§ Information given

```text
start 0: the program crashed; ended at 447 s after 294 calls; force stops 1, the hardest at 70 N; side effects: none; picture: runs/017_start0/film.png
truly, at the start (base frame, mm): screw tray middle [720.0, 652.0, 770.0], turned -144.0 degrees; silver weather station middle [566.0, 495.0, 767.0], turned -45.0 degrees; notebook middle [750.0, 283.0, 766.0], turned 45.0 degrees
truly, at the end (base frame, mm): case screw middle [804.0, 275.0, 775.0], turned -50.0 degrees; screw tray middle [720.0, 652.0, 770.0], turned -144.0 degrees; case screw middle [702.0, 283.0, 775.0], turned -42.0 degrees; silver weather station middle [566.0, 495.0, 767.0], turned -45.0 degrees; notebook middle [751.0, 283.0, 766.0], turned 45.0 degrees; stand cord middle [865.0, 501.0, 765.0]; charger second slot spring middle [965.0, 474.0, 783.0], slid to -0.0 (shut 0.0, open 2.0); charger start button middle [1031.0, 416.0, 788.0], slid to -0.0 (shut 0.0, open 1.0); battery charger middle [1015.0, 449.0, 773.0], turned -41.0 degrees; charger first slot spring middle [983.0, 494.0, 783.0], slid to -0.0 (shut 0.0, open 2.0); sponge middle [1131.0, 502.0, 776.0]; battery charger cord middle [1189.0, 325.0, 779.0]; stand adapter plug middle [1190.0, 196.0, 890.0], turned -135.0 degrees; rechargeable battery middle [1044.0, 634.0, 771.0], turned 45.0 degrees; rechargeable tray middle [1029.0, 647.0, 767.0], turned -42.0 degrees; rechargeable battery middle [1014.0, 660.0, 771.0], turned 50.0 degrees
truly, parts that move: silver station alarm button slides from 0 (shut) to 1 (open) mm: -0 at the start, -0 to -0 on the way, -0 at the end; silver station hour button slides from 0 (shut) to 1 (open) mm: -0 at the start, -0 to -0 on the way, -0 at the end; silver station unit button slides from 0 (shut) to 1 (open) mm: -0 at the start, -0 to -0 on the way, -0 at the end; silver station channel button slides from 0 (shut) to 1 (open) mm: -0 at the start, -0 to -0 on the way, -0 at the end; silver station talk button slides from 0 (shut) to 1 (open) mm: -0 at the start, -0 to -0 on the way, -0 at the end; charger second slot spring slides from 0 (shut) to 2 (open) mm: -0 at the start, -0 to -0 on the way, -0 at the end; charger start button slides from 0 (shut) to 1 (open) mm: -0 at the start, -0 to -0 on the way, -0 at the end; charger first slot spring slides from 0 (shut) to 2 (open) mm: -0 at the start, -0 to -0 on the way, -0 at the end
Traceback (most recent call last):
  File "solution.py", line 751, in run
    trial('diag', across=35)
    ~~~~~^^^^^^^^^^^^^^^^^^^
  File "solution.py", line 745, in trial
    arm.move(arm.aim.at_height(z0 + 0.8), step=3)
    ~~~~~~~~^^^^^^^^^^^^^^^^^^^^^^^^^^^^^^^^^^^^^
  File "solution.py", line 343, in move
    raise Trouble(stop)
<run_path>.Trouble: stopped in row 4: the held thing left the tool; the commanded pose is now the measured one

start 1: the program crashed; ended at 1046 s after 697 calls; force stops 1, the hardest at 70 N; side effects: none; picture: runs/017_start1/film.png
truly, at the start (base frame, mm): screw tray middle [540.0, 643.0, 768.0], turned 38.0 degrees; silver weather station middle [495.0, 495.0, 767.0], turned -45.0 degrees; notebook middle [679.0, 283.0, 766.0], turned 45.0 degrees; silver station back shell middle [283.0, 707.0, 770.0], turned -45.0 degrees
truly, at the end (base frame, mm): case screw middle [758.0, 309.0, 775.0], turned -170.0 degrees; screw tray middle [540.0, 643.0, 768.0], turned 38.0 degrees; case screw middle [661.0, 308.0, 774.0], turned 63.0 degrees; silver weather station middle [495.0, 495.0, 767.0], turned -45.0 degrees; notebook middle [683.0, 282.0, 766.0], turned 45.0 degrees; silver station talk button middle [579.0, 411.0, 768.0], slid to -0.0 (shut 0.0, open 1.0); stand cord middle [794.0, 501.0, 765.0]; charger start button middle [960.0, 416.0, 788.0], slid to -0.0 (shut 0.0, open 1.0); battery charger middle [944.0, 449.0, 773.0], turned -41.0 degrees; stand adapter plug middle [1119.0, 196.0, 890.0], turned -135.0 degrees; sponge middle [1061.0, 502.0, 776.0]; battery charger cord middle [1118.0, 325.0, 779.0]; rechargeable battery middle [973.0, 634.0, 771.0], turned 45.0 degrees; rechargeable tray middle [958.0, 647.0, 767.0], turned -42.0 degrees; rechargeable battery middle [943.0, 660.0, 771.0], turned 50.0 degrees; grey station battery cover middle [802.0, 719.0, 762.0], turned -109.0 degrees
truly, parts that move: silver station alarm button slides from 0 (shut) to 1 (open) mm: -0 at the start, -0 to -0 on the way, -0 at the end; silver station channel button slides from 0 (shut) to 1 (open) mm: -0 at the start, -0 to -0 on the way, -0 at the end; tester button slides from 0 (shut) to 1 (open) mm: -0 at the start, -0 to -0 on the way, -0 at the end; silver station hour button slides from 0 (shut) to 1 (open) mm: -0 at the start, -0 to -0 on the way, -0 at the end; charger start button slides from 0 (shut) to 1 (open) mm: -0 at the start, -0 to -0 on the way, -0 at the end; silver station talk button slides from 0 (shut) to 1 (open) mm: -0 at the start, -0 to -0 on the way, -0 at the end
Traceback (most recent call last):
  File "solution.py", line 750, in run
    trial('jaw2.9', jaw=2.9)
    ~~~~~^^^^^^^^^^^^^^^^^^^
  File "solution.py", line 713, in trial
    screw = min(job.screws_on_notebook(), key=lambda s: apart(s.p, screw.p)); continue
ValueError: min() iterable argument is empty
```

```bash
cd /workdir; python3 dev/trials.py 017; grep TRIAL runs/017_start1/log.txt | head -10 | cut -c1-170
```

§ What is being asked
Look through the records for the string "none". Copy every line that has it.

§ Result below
start 0: the program crashed; ended at 447 s after 294 calls; force stops 1, the hardest at 70 N; side effects: none; picture: runs/017_start0/film.png
start 1: the program crashed; ended at 1046 s after 697 calls; force stops 1, the hardest at 70 N; side effects: none; picture: runs/017_start1/film.png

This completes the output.